Llevamos quince días asándonos y resulta que hasta hoy, a las 6.24 horas, no ha entrado el verano. Hemos padecido una de las primaveras más cabronas de las últimas décadas. Sequía (abril batió todos los récords, con menos de cinco litros de lluvia por metro cuadrado) y sol a espuertas (el fin de semana ha sido el más caluroso en setenta años, con casi cuarenta grados). Por si faltaba algo, una helada a finales de abril dio la puntilla a muchos viñedos y frutales. Es seguramente imposible encontrar otra estación de las flores con frutos más emponzoñados y negros como esta, la que acabamos de despedir.

El verano ha llegado y la calor se ha suavizado, qué cosas. Mirar el campo es sufrir. Los cereales son pura farfolla, que espera la llegada de las cosechadoras para certificar su defunción. Los rendimientos por hectárea van a ser de risa, sino fueran de llanto.

Es difícil encontrar un inicio del verano tan vacío, tan triste para los agricultores y ganaderos. Ya ni fuerzas para maldecir tienen. Lo único que quieren ahora es que las administraciones no les dejen tirados y en esas están: pidiendo aquí y allá. Yo no esperaría mucho de las instituciones, más allá de lo de otras ocasiones: créditos blandos, exenciones fiscales y algún "arreglito" en los pagos a la Seguridad Social.

Es lo que tiene vivir del cielo, que a veces te mata. Cambio climático o no, lo cierto es que llevamos un año revirado como pocos. ¡Y todavía falta la mitad!

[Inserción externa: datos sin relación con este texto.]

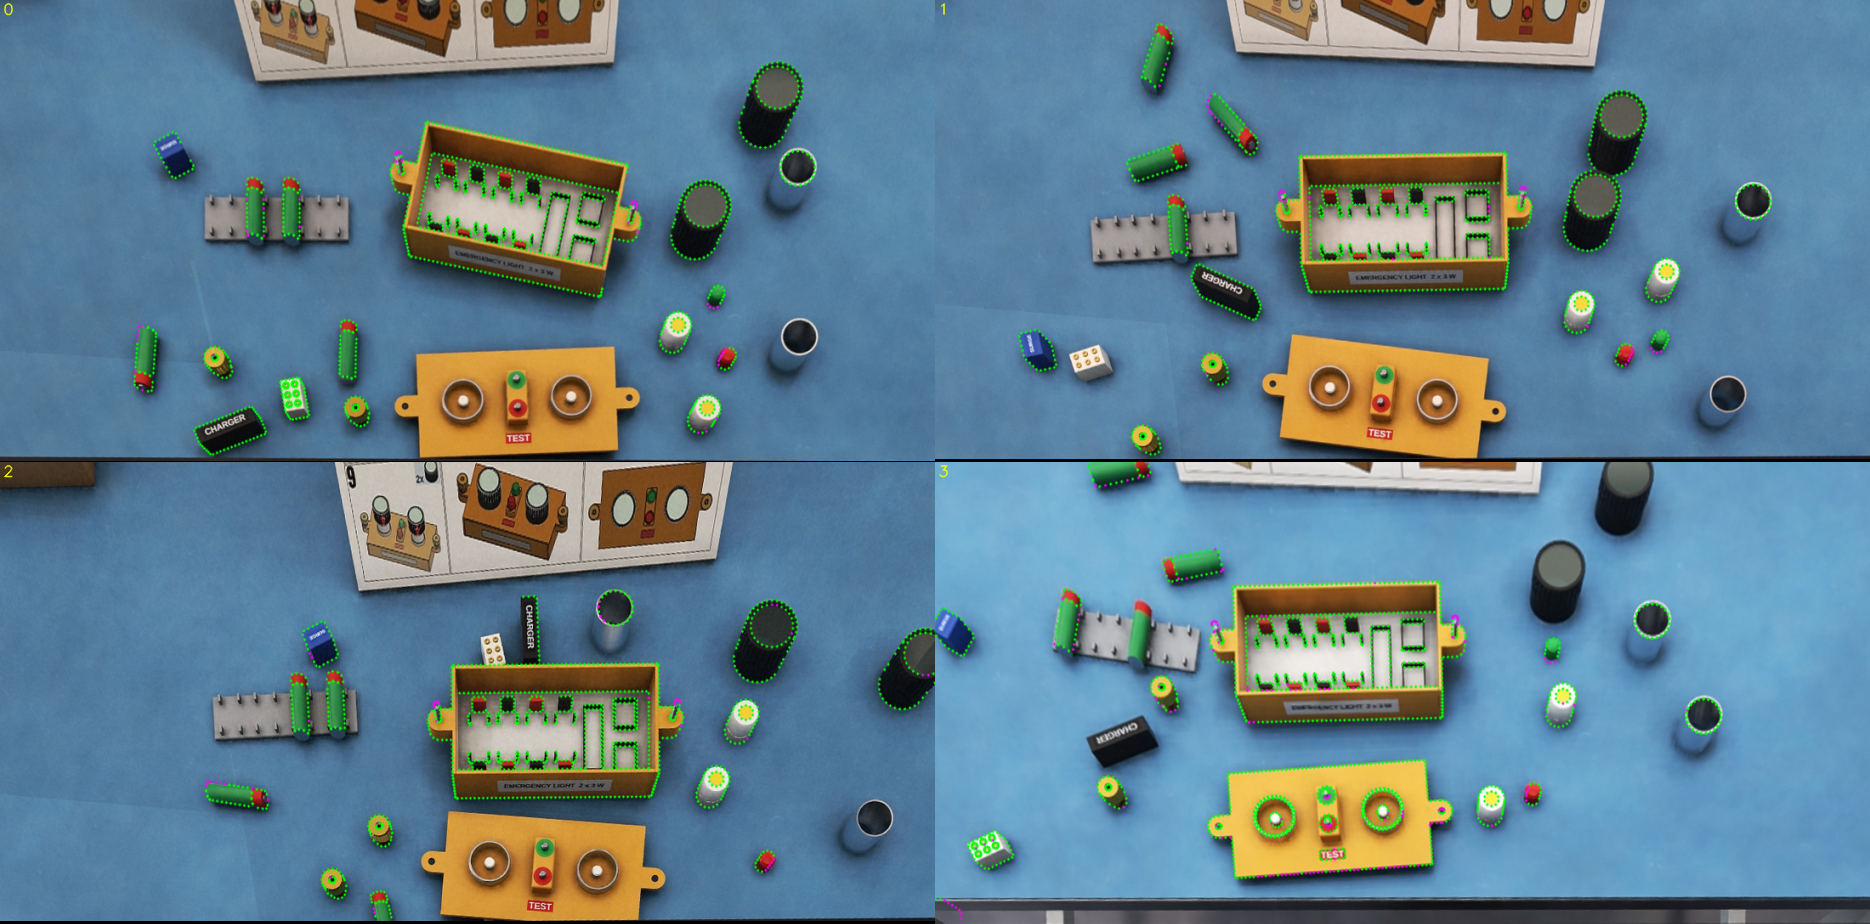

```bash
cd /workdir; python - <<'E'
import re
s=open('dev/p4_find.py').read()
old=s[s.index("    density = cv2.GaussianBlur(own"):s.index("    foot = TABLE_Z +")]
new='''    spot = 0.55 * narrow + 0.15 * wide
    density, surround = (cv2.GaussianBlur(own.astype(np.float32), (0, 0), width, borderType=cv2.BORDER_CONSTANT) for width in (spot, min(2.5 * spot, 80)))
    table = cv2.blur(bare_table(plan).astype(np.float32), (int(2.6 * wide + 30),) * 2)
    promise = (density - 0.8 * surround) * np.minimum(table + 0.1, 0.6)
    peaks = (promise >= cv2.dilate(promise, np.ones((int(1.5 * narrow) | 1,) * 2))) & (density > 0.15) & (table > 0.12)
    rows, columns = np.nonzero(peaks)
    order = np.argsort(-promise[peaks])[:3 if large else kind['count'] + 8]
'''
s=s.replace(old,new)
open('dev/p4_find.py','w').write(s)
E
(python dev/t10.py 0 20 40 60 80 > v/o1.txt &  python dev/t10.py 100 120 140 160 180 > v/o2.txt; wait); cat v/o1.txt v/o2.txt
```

El riesgo de incendios es muy alto, acongoja imaginar que pueda ocurrir aquí lo que acaba de pasar en Portugal. Hay mucha preocupación, aunque hay expertos que mantienen que cuando el riesgo es tan alto hay menos incendios (¿). La explicación tiene que ver con el hecho de que más del 95% de los incendios son intencionados. Hasta el -indeseable- que quema tiene miedo de que las llamas acaben quemando lo que él no quiere. Hasta el mal y la vileza tienen grados.